Пока они с Танни беседовали с Хромой Совой, в деревню Повелителя Грома приехали еще двое гостей. Это были смуглые мужчины с длинными волосами, в штанах из оленьей кожи, на талии у каждого красный пояс, обозначавший, что они метисы.

Они передавали по кругу бутылку виски и пронзительно и нагло хохотали.

Пейдж, ощущая застенчивость, стояла вне круга женщин, пока Майлс не заметил ее. Он подошел и провел ее ближе к огню, его рука как надежная защита обнимала ее плечо.
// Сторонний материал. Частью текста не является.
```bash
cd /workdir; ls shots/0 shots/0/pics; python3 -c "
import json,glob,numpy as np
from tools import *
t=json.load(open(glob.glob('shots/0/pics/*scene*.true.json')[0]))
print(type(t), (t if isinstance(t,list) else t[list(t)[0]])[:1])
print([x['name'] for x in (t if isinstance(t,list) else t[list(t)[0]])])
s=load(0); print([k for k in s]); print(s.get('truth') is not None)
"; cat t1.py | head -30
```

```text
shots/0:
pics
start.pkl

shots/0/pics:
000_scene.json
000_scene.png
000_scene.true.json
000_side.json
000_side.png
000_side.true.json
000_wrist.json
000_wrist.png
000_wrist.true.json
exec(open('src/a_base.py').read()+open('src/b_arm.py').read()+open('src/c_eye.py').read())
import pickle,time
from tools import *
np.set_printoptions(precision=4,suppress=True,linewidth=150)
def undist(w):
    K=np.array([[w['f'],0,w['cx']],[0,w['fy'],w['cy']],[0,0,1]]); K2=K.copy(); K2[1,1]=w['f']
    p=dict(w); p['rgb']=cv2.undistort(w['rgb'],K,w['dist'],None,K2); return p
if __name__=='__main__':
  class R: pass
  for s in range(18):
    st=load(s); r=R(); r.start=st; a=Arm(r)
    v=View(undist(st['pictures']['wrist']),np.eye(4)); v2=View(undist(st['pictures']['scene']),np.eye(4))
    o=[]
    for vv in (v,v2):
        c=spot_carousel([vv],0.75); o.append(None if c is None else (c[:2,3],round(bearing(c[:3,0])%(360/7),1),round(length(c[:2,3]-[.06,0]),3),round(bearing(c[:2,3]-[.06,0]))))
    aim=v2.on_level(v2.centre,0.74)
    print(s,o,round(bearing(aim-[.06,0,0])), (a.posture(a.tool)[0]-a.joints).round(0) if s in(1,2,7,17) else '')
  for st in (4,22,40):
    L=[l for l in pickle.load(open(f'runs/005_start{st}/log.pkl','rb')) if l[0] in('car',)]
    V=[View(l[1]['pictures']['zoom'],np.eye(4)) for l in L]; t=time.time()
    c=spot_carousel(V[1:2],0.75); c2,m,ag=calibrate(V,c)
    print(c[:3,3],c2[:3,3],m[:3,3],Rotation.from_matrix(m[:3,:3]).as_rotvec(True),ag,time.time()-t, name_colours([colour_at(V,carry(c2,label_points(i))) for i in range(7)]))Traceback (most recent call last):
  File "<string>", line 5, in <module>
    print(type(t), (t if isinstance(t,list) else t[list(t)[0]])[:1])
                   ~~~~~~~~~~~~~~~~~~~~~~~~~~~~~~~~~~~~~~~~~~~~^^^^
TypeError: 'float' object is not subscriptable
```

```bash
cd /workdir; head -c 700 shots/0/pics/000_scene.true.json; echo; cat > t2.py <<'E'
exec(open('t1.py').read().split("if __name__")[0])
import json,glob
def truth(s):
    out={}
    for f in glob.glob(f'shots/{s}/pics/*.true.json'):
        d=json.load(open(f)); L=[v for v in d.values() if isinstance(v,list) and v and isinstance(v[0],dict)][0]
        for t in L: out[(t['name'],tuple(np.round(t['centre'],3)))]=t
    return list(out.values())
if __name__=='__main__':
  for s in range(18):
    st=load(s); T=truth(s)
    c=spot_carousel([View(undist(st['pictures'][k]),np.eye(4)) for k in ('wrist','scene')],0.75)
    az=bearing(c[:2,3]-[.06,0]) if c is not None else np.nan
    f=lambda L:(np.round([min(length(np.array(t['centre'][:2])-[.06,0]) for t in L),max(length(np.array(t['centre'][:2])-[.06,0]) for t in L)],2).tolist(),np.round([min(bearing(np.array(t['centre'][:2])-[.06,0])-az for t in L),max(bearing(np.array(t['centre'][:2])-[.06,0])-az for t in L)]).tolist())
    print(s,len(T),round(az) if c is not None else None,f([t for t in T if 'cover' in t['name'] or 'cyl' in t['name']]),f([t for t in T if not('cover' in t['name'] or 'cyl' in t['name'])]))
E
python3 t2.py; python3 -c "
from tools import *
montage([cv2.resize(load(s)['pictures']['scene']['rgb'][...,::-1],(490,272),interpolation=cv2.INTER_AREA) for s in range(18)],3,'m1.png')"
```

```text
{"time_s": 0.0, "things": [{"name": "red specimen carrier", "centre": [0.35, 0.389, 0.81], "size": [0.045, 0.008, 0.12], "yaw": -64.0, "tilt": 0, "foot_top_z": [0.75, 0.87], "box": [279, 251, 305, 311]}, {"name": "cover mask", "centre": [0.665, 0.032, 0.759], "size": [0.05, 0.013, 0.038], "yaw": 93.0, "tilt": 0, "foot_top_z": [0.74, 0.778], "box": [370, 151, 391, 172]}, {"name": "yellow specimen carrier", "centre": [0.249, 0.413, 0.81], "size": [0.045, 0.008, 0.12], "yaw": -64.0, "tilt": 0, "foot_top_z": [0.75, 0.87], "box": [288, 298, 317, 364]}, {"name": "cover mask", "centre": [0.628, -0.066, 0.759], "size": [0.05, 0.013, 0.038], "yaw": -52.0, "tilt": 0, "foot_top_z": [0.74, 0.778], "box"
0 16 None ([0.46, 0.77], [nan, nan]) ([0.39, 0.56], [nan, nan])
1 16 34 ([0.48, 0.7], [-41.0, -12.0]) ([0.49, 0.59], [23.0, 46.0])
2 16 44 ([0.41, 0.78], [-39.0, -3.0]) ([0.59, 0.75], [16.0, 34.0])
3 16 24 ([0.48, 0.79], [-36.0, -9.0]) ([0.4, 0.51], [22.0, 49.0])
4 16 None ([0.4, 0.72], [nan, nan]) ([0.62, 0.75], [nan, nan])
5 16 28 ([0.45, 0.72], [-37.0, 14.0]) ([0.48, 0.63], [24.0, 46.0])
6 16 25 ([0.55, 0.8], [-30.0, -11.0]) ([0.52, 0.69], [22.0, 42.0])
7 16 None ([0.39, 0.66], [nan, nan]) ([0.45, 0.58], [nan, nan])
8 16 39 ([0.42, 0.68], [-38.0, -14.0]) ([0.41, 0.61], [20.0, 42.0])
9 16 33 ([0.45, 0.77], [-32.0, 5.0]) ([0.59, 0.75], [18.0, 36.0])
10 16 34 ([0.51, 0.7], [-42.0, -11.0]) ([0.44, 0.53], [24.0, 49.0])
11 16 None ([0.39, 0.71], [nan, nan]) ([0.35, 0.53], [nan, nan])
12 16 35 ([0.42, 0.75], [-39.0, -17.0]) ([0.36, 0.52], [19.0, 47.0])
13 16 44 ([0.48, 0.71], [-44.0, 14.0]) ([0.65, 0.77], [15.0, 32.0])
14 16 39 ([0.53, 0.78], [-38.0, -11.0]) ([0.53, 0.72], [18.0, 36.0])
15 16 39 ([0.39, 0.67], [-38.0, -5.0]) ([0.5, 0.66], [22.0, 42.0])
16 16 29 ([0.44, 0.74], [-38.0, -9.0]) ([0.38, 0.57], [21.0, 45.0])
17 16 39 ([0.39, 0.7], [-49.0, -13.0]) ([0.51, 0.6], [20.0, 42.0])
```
– А, доктор нашел себе прекрасную женщину, – воскликнул доброжелательно один из метисов. Это был красивый молодой парень, высокий, черноволосый, с яркими синими глазами. Он подошел к Пейдж, вежливо ей поклонился и протянул бутылку виски.

– Немножко виски, мадам?

Пейдж улыбнулась и покачала головой.

– Спасибо, но я предпочитаю чай.

Она чувствовала руку Майлса на своем плече, он прижал ее ближе к себе, когда тот мужчина разглядывал ее с восхищением в своих синих глазах.

– Представьте меня вашей очаровательной даме, мсье доктор Болдуин. Или вы прячете ее только для себя?

Тон этого красивого мужчины звучал насмешливо, при этом он подмигнул Пейдж. Он флиртовал слишком откровенно, и Пейдж не могла удержаться, чтобы не улыбнуться ему.